For decades the National Park Service (NPS) had been aware of a gaping hole in its telling of the story of Reconstruction. Beginning with the 2000 initiative, the NPS has maintained communication and provided support to individuals in Beaufort working toward a Reconstruction Monument. Robert Sutton, the chief historian of the NPS, had long held that too many Americans continued to think of the Reconstruction era as “a disaster” instead of seeing it as a time when big questions about democracy, race, education, war, and region were being played out.[2]
In 2015 the NPS completed four years of programing, seminars, and special events to remember the 150th anniversary of the Civil War. The time had arrived to move forward on the difficult Reconstruction era, a period that ended slavery and brought great hope, but also frustrations and disappointments. In April 2015, NPS commissioned Associate Professors Kate Masur of Northwestern University and Gregory Downs of the University of California–Davis to prepare a National Landmark Theme Study on Reconstruction that would explore potential places for telling the story. In an opinion piece in the Washington Post in the fall of 2016, the two historians wrote, “we found many historically significant Reconstruction sites across the South, but we believe nowhere exceeds Beaufort County in its density of extant sites and the richness of interpretive possibility.”[3]

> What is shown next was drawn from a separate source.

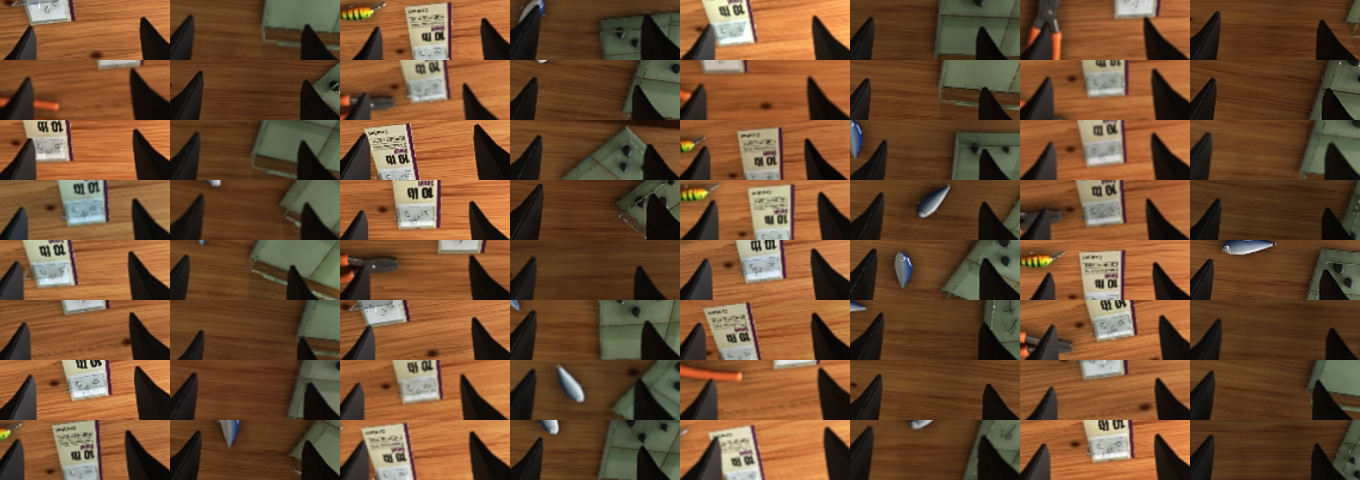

Bruce Babbitt, President Bill Clinton’s Secretary of Interior, and Eric Foner, the foremost historian of the Reconstruction Era, came to Beaufort in 2000 to explore possibilities of a Reconstruction monument. Both continued to play crucial roles both behind the scenes and in public settings after the 2003 attempt failed. Babbitt acted as the broker between the local efforts and the Obama administration. In 2009 he helped found the Conservation Lands Foundation, an organization headquartered in Colorado that quietly worked to protect the nation’s significant landscapes.[4] Following up on extensive conversations with the Department of Interior, Congressional leaders, and Beaufort Mayor Billy Keyserling, Babbitt visited Beaufort County in April 2015 to discuss specific sites for a possible Reconstruction Monument. Foner, an ever strong and steady champion for the project, frequently emphasized that Beaufort County was the best place in the country for a new unit of NPS to tell the Reconstruction story. The urgency for Foner rested in his belief that “for no other period of American history does so wide a gap exist between current scholarship and popular historical understanding.” Furthermore, he often stressed how relevant the Reconstruction era is to current discussions of the definition of citizenship, the rights that citizens should enjoy, the relative powers of the federal government, and the relationship between political and economic freedom.[5]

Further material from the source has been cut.